- Sansarpur Location in Uttar Pradesh, India
- Coordinates: 27°15′04″N 79°04′14″E﻿ / ﻿27.25104°N 79.07062°E
- Country: India
- State: Uttar Pradesh
- District: Mainpuri
- Tehsil: Mainpuri

Area
- • Total: 4.33 km^{2} (1.67 sq mi)

Population (2011)
- • Total: 5,182
- • Density: 1,200/km^{2} (3,100/sq mi)
- Time zone: UTC+5:30 (IST)
- PIN: 205001

= Sansarpur, Mainpuri =

Village in Uttar Pradesh, India

Sansarpur is a village in Mainpuri block of Mainpuri district, Uttar Pradesh, India. As of 2011, it had a population of 5,182, in 826 households.

== Demographics ==
As of 2011, Sansarpur had a population of 5,182, in 826 households. This population was 53.7% male (2,783) and 46.3% female (2,399). The 0-6 age group numbered 805 (435 male and 370 female), or 15.5% of the total population. 1,680 residents were members of Scheduled Castes, or 32.4% of the total.

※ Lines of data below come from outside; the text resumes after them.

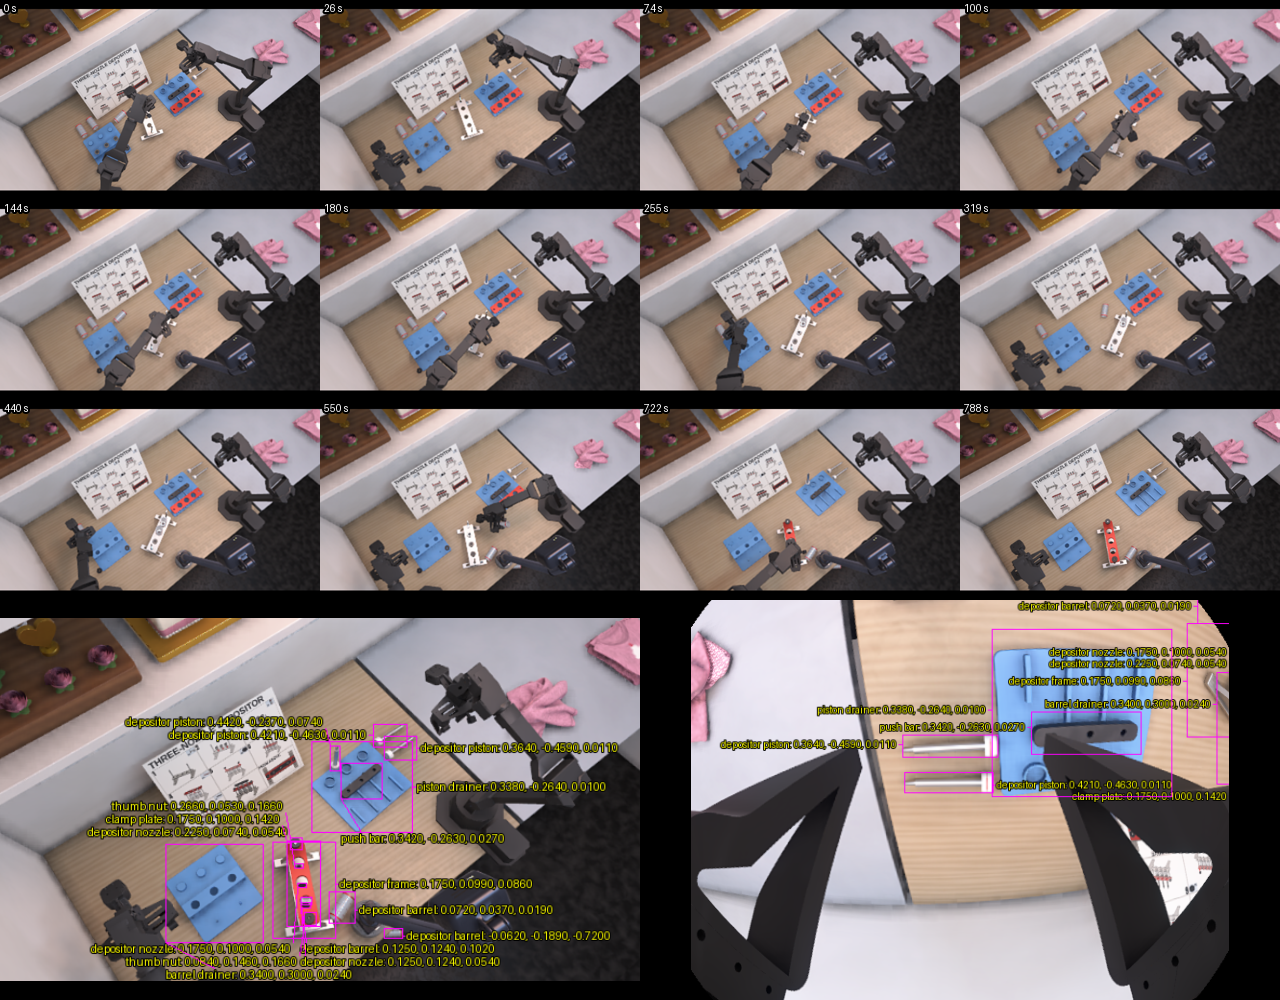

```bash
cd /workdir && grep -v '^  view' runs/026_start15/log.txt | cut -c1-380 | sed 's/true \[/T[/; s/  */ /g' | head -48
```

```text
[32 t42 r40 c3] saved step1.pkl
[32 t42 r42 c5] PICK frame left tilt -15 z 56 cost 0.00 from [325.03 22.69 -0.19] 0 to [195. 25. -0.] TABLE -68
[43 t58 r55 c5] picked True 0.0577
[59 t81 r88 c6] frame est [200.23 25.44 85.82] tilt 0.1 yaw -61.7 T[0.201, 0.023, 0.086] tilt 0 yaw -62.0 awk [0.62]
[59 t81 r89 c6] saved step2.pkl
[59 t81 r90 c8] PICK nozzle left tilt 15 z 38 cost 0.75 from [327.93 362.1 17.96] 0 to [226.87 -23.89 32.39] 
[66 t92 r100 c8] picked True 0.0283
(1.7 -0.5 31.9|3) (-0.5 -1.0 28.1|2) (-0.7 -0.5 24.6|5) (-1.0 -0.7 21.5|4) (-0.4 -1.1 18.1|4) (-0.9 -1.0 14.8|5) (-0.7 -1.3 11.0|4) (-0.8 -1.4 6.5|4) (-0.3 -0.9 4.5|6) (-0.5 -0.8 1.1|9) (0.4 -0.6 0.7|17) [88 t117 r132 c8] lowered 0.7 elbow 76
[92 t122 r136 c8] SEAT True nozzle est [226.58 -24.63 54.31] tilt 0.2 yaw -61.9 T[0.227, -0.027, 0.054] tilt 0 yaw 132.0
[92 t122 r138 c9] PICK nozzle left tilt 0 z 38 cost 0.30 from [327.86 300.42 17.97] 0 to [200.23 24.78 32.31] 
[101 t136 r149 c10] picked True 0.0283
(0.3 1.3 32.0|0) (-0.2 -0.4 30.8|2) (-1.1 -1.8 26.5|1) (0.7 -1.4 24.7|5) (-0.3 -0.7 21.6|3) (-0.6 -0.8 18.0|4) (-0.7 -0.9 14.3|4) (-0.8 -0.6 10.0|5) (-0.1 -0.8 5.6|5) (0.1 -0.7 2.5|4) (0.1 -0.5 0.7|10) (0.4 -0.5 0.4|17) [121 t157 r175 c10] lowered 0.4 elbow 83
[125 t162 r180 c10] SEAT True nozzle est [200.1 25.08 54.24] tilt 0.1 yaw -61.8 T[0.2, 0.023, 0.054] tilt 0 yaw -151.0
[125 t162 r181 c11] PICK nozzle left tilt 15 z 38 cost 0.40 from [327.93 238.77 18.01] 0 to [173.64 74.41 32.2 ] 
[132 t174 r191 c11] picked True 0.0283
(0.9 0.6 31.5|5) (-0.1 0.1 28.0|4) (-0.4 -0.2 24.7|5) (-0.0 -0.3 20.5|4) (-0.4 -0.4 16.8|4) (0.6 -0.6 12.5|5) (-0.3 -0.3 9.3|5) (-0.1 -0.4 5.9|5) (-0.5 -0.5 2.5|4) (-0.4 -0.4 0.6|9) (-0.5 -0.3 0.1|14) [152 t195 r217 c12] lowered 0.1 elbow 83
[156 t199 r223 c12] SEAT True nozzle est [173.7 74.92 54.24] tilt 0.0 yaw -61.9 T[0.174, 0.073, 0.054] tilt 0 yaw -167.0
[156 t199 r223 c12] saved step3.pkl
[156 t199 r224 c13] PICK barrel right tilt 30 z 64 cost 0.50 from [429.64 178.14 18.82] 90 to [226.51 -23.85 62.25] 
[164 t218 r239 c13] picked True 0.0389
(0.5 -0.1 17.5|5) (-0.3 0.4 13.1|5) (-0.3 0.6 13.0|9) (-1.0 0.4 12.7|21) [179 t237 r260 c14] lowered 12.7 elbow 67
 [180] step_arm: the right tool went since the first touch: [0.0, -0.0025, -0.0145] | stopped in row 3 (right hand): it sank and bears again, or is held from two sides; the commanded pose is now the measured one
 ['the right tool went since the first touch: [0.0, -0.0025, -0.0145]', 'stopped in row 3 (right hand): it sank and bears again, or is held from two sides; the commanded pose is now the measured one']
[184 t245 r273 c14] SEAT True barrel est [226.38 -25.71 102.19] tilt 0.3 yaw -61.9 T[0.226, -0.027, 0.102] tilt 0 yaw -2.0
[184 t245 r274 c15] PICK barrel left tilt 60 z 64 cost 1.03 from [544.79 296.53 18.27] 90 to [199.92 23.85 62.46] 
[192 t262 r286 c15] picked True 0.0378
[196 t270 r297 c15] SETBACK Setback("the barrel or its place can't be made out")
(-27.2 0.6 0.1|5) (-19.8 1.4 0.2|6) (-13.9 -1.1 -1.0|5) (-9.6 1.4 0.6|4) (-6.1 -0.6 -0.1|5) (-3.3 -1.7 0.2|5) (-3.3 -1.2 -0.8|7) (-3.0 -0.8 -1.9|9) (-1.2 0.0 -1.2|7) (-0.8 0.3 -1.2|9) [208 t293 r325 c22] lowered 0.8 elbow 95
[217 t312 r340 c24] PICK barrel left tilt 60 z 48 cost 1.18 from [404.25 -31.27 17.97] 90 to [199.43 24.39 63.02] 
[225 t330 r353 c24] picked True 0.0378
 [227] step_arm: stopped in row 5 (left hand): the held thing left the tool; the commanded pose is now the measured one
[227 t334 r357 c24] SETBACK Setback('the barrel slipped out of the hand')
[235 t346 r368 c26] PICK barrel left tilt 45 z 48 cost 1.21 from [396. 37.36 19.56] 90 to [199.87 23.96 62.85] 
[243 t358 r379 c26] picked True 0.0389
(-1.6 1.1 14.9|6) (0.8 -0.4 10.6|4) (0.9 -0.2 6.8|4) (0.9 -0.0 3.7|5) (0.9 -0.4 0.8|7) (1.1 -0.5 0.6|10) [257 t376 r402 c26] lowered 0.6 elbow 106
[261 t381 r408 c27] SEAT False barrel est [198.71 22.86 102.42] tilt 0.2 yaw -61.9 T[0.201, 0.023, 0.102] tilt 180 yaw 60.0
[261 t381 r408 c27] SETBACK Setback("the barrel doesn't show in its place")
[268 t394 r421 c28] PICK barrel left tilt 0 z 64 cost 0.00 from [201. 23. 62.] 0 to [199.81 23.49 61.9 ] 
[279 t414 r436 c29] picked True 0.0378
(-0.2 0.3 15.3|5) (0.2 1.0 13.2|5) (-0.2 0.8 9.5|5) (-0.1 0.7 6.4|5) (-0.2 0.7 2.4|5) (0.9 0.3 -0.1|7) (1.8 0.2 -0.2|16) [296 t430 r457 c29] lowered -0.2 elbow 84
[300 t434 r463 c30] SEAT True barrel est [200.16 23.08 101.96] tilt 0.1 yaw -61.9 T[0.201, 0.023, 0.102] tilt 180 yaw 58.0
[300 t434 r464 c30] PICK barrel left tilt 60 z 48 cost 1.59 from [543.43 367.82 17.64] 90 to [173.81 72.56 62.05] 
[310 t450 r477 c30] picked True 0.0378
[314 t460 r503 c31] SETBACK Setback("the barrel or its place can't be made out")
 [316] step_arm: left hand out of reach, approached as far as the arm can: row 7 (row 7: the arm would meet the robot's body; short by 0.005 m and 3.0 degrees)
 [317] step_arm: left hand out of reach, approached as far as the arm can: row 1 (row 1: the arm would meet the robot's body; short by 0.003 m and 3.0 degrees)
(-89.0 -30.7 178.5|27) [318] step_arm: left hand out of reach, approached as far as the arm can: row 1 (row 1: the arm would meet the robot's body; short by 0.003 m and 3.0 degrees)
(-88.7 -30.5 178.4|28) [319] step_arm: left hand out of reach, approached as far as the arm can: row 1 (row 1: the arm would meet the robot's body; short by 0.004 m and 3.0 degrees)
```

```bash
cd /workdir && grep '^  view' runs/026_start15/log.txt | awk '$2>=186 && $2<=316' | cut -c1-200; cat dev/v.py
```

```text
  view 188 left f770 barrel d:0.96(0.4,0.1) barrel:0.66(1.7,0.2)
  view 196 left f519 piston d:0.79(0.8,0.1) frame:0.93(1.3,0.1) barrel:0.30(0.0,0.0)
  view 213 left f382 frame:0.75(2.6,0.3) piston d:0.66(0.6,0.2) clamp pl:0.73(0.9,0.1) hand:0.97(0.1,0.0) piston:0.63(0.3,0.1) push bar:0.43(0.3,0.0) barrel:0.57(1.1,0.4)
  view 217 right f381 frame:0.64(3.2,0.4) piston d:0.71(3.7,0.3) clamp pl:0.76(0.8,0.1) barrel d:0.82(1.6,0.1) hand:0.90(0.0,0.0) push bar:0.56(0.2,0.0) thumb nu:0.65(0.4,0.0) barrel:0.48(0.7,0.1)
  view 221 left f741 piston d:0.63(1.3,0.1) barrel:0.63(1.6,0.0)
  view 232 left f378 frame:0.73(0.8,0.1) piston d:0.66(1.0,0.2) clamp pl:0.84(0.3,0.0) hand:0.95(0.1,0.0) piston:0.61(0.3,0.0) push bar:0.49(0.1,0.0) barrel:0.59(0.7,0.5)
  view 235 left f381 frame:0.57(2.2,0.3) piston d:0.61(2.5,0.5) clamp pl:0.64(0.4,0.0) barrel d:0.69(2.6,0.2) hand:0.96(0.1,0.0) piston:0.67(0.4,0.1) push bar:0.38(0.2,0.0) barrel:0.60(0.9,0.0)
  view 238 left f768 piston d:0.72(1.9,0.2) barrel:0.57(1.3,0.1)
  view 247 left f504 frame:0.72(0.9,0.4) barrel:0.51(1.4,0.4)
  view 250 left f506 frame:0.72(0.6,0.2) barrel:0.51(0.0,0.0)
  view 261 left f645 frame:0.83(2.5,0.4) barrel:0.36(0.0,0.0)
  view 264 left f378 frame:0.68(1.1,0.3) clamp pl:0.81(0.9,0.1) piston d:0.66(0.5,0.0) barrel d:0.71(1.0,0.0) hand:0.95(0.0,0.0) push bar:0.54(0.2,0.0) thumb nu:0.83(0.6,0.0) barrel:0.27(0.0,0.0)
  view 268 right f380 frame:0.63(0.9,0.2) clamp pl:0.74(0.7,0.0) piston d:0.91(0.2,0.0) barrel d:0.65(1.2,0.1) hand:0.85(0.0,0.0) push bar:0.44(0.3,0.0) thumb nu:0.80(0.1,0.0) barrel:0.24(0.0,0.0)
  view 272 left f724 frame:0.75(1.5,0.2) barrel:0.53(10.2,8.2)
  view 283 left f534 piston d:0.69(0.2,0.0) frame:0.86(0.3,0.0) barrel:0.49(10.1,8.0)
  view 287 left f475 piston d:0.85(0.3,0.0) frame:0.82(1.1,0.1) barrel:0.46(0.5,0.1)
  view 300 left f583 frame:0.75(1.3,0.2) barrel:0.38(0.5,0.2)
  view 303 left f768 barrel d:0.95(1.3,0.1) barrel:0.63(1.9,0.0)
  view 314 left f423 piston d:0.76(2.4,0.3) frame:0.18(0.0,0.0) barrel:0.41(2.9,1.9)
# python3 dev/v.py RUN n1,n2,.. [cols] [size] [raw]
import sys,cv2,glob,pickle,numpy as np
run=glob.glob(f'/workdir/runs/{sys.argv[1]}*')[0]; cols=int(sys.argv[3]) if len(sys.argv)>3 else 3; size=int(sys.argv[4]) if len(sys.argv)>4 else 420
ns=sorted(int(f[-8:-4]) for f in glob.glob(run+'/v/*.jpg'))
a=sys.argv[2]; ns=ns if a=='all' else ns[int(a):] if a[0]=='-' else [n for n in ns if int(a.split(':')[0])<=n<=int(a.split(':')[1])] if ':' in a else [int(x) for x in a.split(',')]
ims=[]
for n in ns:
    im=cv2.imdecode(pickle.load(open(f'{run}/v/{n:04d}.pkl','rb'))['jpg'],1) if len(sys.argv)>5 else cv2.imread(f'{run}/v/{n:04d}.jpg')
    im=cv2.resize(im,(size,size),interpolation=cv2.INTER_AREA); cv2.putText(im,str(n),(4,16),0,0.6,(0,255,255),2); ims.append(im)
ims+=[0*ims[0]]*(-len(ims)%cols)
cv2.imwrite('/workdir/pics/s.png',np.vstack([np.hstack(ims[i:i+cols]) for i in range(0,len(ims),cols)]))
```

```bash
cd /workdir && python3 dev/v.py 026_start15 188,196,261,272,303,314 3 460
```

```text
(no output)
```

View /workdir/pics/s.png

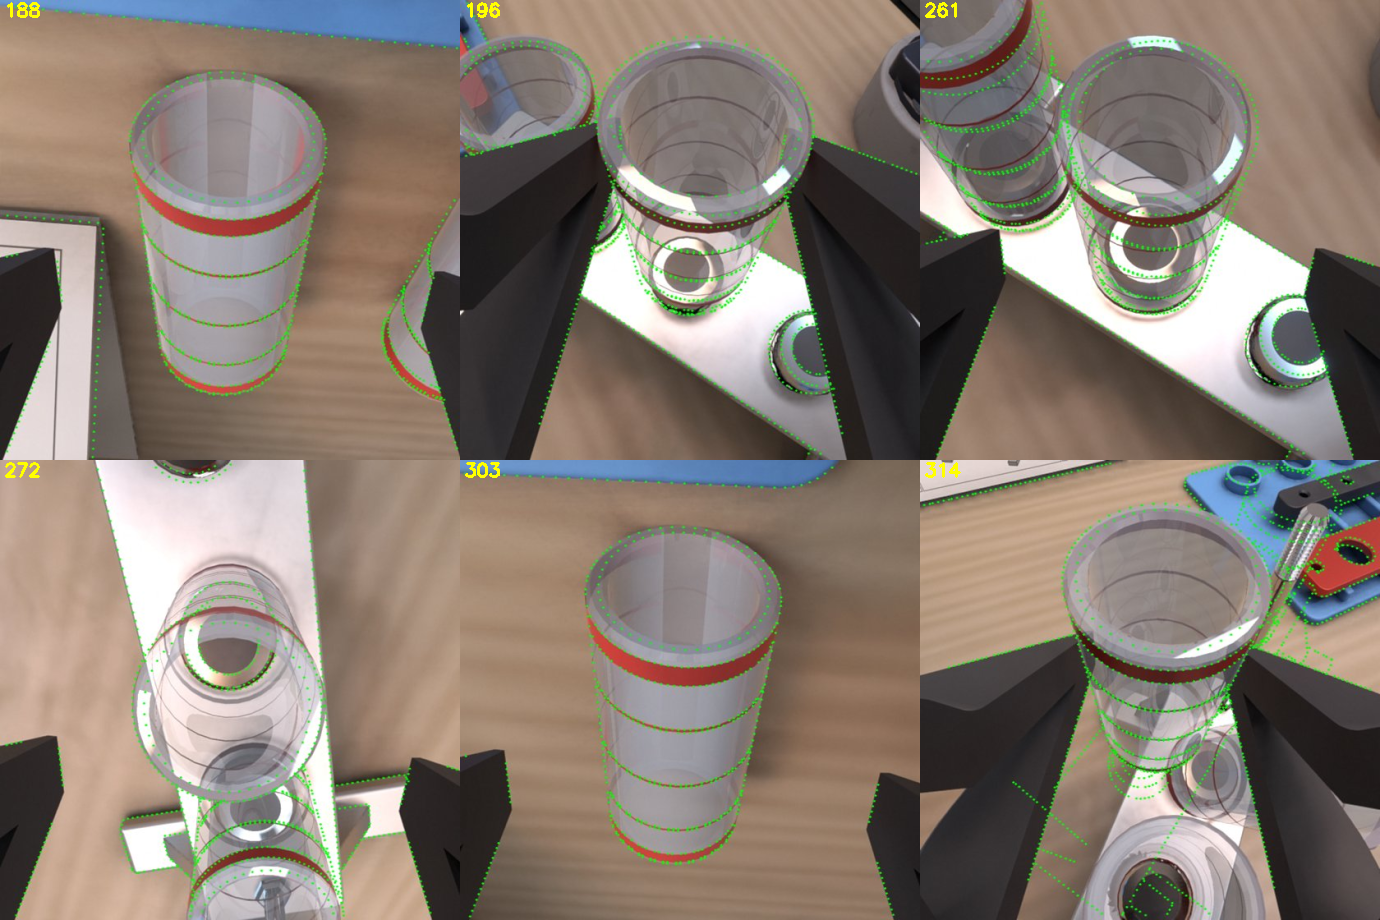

The 1961 census recorded Sansarpur as comprising 4 hamlets, with a total population of 1,726 people (961 male and 765 female), in 345 households and 343 physical houses. The area of the village was given as 1,139 acres.

== Infrastructure ==
As of 2011, Sansarpur had 1 primary school; it did not have any healthcare facilities. Drinking water was provided by hand pump and tube well; there were no public toilets. The village had a post office but no public library; there was at least some access to electricity for all purposes. Streets were made of both kachcha and pakka materials.